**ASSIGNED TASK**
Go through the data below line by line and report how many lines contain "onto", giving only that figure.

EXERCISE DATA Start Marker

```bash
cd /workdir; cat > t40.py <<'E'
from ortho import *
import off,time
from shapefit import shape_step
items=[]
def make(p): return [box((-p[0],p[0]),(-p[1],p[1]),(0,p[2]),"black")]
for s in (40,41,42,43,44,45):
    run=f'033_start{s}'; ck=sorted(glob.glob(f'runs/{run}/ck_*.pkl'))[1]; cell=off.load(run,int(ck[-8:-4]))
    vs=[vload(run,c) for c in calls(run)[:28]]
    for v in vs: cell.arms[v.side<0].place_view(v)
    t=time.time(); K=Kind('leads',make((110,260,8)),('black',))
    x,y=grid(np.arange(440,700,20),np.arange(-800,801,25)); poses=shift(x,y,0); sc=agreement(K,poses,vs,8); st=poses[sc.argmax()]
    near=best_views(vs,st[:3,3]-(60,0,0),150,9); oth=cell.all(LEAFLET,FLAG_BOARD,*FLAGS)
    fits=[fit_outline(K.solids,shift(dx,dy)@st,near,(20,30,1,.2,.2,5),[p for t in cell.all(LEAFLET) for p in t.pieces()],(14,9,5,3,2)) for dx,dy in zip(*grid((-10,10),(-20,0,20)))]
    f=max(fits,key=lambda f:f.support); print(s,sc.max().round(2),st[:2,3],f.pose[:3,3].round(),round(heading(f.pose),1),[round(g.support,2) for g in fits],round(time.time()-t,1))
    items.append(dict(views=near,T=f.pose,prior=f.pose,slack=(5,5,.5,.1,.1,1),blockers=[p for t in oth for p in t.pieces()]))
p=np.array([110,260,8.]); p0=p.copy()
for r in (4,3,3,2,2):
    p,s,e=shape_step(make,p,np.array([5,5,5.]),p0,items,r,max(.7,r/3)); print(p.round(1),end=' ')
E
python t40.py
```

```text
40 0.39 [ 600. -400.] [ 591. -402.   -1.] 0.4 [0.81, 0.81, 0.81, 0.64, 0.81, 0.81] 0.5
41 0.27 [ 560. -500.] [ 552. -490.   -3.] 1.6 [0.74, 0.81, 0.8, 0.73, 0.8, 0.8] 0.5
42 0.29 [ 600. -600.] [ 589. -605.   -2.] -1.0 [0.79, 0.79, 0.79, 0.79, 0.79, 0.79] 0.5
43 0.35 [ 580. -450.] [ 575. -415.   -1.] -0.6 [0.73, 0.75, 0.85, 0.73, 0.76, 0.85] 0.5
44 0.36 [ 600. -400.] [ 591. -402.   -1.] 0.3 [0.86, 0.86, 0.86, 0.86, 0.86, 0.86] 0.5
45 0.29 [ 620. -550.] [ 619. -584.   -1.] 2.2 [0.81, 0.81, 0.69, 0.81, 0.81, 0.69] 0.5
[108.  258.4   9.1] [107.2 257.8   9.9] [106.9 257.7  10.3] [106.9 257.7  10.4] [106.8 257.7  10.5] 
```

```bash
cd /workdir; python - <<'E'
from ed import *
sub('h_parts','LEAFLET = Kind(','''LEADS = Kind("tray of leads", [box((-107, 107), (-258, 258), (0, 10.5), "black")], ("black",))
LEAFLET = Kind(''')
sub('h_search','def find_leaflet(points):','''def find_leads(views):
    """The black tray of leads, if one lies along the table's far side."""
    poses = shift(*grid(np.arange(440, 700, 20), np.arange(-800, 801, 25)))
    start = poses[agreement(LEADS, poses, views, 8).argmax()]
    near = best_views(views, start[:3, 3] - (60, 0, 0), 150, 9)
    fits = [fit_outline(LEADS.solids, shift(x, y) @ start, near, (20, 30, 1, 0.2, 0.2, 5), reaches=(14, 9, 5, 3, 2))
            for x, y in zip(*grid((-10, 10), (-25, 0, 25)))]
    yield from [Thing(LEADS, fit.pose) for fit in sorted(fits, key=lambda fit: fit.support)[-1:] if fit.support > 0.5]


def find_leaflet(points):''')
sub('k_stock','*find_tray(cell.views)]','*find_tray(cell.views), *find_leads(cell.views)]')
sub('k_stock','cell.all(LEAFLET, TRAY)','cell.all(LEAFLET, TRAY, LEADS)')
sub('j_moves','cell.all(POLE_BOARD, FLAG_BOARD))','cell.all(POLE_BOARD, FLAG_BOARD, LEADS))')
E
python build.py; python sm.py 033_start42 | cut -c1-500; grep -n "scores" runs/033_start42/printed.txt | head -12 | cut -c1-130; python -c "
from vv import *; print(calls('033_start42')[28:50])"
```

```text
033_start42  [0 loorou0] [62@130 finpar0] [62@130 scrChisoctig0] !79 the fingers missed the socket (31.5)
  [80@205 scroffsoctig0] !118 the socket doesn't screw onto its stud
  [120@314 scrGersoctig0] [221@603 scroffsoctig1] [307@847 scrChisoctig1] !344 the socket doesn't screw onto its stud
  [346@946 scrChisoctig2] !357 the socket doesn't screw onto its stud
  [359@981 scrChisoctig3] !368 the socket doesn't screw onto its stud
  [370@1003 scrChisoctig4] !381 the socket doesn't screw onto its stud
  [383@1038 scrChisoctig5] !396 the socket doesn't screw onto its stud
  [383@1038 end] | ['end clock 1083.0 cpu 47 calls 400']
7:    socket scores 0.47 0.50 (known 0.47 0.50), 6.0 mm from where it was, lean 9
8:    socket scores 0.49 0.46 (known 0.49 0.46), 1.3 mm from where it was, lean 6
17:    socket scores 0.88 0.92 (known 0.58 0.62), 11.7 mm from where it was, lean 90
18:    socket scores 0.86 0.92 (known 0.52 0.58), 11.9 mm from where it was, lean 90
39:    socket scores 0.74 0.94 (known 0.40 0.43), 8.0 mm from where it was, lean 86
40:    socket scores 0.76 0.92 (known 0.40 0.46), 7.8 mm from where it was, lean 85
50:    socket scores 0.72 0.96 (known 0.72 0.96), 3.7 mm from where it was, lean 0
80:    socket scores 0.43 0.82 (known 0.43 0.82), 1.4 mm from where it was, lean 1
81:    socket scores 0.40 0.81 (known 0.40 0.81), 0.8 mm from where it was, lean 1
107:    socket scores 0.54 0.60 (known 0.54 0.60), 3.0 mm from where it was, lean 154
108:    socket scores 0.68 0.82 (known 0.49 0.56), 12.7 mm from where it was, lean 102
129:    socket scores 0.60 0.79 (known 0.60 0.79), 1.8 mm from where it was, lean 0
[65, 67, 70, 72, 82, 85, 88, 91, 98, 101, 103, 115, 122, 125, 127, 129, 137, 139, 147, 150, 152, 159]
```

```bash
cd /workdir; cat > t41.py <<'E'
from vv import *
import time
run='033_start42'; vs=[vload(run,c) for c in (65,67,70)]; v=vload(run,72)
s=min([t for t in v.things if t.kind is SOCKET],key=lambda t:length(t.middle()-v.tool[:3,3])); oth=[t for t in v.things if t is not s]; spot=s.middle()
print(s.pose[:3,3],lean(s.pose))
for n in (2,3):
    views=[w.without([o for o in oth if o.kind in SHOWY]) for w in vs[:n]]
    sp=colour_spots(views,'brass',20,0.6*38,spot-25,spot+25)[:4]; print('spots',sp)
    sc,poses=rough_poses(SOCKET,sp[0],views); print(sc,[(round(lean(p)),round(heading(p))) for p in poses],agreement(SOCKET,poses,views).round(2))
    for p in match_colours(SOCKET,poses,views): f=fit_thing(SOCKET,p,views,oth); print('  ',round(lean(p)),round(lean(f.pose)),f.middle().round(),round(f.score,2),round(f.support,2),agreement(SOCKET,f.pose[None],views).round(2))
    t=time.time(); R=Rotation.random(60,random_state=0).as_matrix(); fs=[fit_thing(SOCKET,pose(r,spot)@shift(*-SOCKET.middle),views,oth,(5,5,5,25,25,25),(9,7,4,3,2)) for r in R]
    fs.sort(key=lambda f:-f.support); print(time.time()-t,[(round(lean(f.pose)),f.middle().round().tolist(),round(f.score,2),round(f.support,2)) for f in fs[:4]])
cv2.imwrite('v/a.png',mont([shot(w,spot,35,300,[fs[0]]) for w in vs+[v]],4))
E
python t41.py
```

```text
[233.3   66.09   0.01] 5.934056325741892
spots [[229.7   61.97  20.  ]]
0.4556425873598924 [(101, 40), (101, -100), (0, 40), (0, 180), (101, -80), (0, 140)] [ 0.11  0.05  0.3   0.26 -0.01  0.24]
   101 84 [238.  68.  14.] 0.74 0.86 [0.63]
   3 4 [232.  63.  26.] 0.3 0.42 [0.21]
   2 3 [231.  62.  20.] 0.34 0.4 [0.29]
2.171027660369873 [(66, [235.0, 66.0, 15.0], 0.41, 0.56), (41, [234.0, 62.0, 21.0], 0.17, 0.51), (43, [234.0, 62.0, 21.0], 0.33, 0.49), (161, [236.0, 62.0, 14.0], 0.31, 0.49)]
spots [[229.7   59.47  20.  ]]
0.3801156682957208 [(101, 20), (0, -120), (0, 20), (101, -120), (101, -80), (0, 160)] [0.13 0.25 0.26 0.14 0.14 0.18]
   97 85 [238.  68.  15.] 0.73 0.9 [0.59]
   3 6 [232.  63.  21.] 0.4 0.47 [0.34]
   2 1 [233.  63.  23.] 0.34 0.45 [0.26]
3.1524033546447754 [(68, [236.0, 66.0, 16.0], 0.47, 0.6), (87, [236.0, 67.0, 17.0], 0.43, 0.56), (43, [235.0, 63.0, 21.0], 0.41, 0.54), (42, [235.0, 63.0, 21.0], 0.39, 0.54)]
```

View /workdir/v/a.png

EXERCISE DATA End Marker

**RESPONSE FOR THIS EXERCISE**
6